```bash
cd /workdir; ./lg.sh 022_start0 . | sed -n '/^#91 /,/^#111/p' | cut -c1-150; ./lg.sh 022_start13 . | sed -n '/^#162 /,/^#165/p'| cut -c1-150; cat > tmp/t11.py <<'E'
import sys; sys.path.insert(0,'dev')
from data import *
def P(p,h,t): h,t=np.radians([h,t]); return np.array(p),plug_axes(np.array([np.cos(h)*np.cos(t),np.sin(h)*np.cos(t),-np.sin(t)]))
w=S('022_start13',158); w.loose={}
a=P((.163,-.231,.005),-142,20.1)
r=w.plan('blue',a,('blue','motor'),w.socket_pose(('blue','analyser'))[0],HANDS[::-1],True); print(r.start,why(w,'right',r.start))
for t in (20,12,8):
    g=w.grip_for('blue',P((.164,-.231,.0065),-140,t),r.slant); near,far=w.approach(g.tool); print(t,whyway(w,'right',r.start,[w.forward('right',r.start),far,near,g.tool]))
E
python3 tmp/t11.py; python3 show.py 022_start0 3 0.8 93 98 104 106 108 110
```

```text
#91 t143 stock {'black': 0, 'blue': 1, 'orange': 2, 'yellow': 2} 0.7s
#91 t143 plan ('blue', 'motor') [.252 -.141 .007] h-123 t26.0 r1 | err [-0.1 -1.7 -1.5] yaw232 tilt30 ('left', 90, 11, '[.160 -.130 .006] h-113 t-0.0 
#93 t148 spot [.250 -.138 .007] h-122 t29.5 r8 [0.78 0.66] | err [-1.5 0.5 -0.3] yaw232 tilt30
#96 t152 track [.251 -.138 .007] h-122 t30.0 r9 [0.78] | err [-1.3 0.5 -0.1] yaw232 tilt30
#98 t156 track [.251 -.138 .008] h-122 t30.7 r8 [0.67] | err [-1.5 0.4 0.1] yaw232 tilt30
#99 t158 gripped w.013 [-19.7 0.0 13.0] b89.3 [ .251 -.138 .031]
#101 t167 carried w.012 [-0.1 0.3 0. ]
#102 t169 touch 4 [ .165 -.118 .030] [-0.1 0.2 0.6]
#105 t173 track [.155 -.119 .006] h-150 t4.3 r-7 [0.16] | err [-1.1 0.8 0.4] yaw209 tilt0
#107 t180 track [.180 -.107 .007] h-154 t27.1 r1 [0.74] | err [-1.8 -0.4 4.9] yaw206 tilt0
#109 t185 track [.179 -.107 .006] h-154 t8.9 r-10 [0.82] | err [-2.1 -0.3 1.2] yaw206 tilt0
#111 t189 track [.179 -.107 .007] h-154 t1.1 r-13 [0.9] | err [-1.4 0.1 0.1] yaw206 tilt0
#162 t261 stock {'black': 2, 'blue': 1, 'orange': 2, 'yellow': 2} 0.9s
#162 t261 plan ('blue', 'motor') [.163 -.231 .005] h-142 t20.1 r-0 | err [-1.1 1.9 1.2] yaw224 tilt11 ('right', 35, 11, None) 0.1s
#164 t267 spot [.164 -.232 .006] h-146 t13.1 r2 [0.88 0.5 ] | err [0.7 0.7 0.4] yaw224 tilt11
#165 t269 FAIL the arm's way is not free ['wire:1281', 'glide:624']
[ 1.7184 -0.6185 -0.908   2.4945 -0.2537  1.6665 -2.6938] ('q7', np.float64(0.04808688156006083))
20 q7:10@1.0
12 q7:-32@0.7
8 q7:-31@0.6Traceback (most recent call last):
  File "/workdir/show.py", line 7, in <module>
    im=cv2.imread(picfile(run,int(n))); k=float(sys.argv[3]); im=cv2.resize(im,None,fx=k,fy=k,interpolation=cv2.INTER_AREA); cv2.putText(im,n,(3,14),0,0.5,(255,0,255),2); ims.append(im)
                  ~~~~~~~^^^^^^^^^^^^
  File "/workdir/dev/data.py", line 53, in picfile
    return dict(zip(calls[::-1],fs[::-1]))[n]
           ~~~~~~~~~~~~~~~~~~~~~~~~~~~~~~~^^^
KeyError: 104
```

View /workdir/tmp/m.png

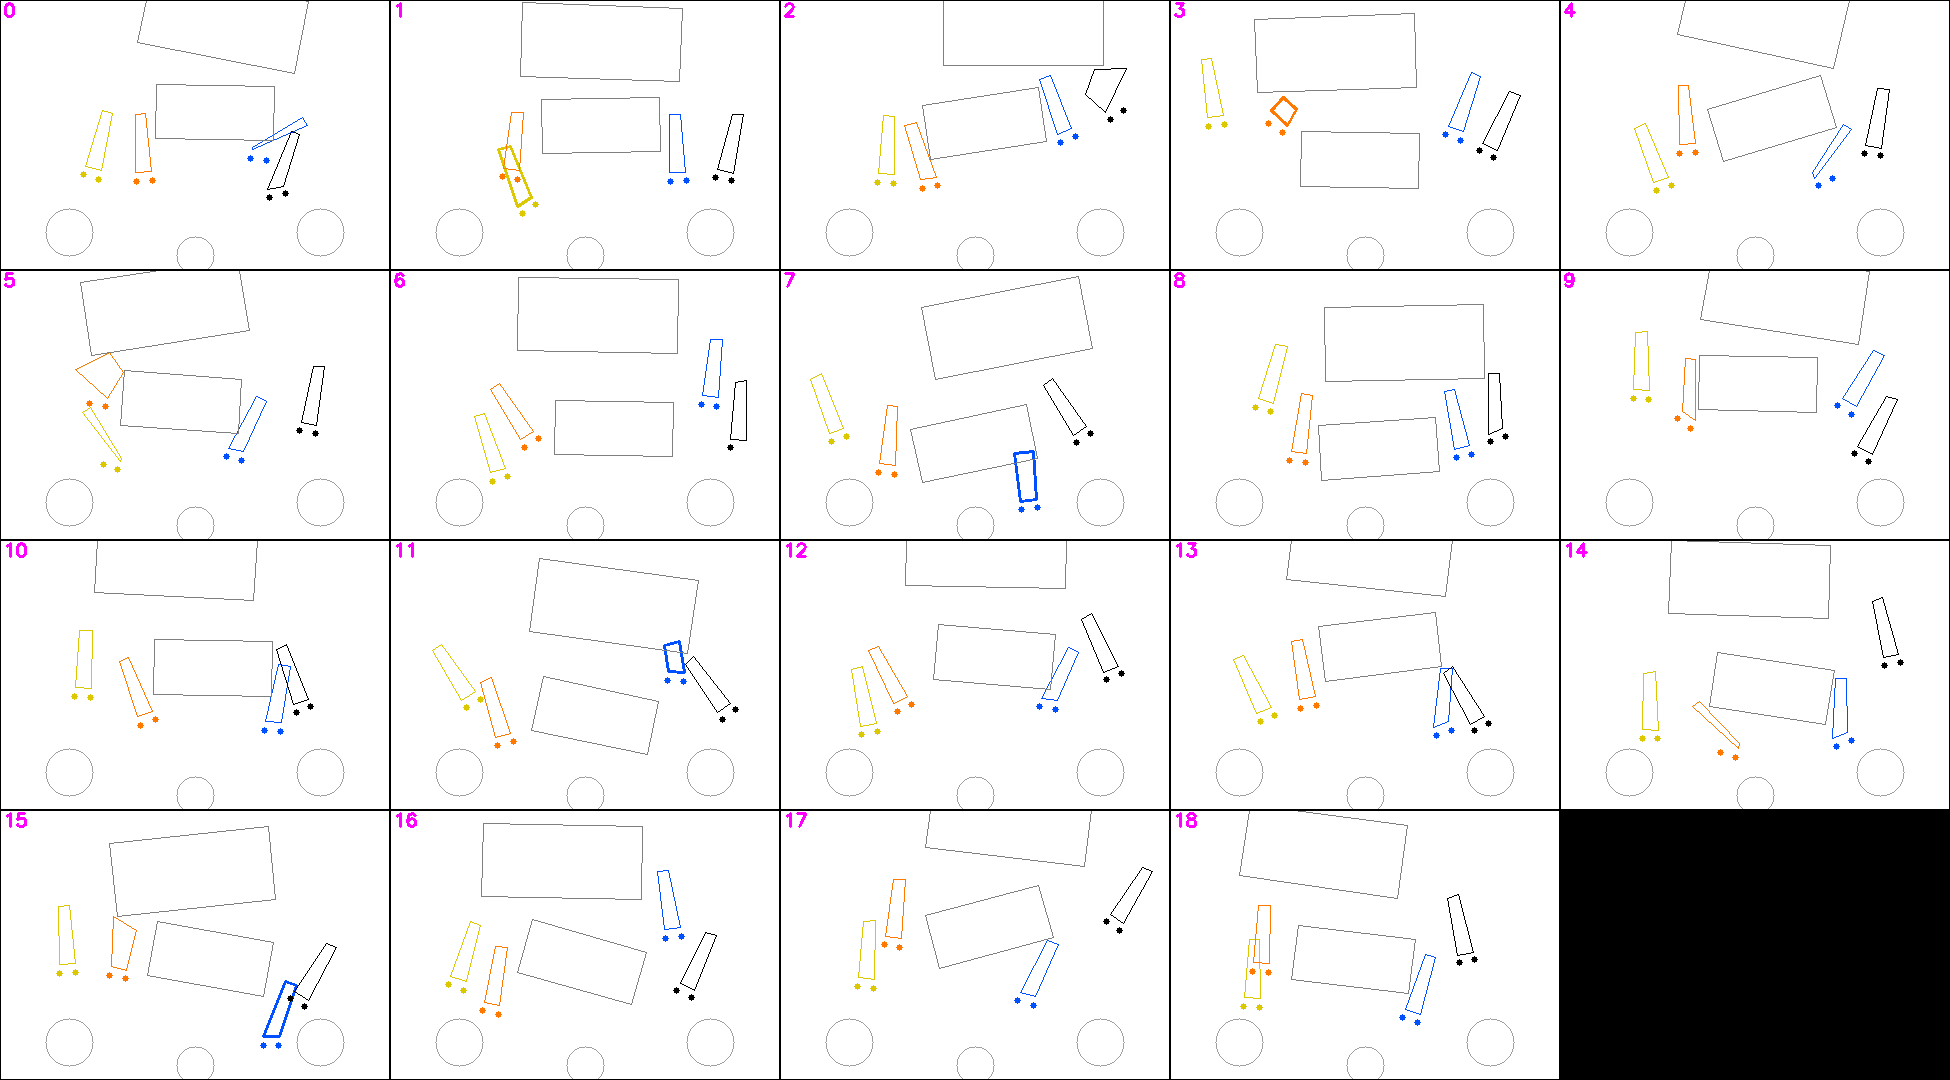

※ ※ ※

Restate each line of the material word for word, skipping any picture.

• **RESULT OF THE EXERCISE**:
```bash
cd /workdir; ./lg.sh 022_start0 . | sed -n '/^#91 /,/^#111/p' | cut -c1-150; ./lg.sh 022_start13 . | sed -n '/^#162 /,/^#165/p'| cut -c1-150; cat > tmp/t11.py <<'E'
import sys; sys.path.insert(0,'dev')
from data import *
def P(p,h,t): h,t=np.radians([h,t]); return np.array(p),plug_axes(np.array([np.cos(h)*np.cos(t),np.sin(h)*np.cos(t),-np.sin(t)]))
w=S('022_start13',158); w.loose={}
a=P((.163,-.231,.005),-142,20.1)
r=w.plan('blue',a,('blue','motor'),w.socket_pose(('blue','analyser'))[0],HANDS[::-1],True); print(r.start,why(w,'right',r.start))
for t in (20,12,8):
    g=w.grip_for('blue',P((.164,-.231,.0065),-140,t),r.slant); near,far=w.approach(g.tool); print(t,whyway(w,'right',r.start,[w.forward('right',r.start),far,near,g.tool]))
E
python3 tmp/t11.py; python3 show.py 022_start0 3 0.8 93 98 104 106 108 110
```

```text
#91 t143 stock {'black': 0, 'blue': 1, 'orange': 2, 'yellow': 2} 0.7s
#91 t143 plan ('blue', 'motor') [.252 -.141 .007] h-123 t26.0 r1 | err [-0.1 -1.7 -1.5] yaw232 tilt30 ('left', 90, 11, '[.160 -.130 .006] h-113 t-0.0 
#93 t148 spot [.250 -.138 .007] h-122 t29.5 r8 [0.78 0.66] | err [-1.5 0.5 -0.3] yaw232 tilt30
#96 t152 track [.251 -.138 .007] h-122 t30.0 r9 [0.78] | err [-1.3 0.5 -0.1] yaw232 tilt30
#98 t156 track [.251 -.138 .008] h-122 t30.7 r8 [0.67] | err [-1.5 0.4 0.1] yaw232 tilt30
#99 t158 gripped w.013 [-19.7 0.0 13.0] b89.3 [ .251 -.138 .031]
#101 t167 carried w.012 [-0.1 0.3 0. ]
#102 t169 touch 4 [ .165 -.118 .030] [-0.1 0.2 0.6]
#105 t173 track [.155 -.119 .006] h-150 t4.3 r-7 [0.16] | err [-1.1 0.8 0.4] yaw209 tilt0
#107 t180 track [.180 -.107 .007] h-154 t27.1 r1 [0.74] | err [-1.8 -0.4 4.9] yaw206 tilt0
#109 t185 track [.179 -.107 .006] h-154 t8.9 r-10 [0.82] | err [-2.1 -0.3 1.2] yaw206 tilt0
#111 t189 track [.179 -.107 .007] h-154 t1.1 r-13 [0.9] | err [-1.4 0.1 0.1] yaw206 tilt0
#162 t261 stock {'black': 2, 'blue': 1, 'orange': 2, 'yellow': 2} 0.9s
#162 t261 plan ('blue', 'motor') [.163 -.231 .005] h-142 t20.1 r-0 | err [-1.1 1.9 1.2] yaw224 tilt11 ('right', 35, 11, None) 0.1s
#164 t267 spot [.164 -.232 .006] h-146 t13.1 r2 [0.88 0.5 ] | err [0.7 0.7 0.4] yaw224 tilt11
#165 t269 FAIL the arm's way is not free ['wire:1281', 'glide:624']
[ 1.7184 -0.6185 -0.908   2.4945 -0.2537  1.6665 -2.6938] ('q7', np.float64(0.04808688156006083))
20 q7:10@1.0
12 q7:-32@0.7
8 q7:-31@0.6Traceback (most recent call last):
  File "/workdir/show.py", line 7, in <module>
    im=cv2.imread(picfile(run,int(n))); k=float(sys.argv[3]); im=cv2.resize(im,None,fx=k,fy=k,interpolation=cv2.INTER_AREA); cv2.putText(im,n,(3,14),0,0.5,(255,0,255),2); ims.append(im)
                  ~~~~~~~^^^^^^^^^^^^
  File "/workdir/dev/data.py", line 53, in picfile
    return dict(zip(calls[::-1],fs[::-1]))[n]
           ~~~~~~~~~~~~~~~~~~~~~~~~~~~~~~~^^^
KeyError: 104
```

View /workdir/tmp/m.png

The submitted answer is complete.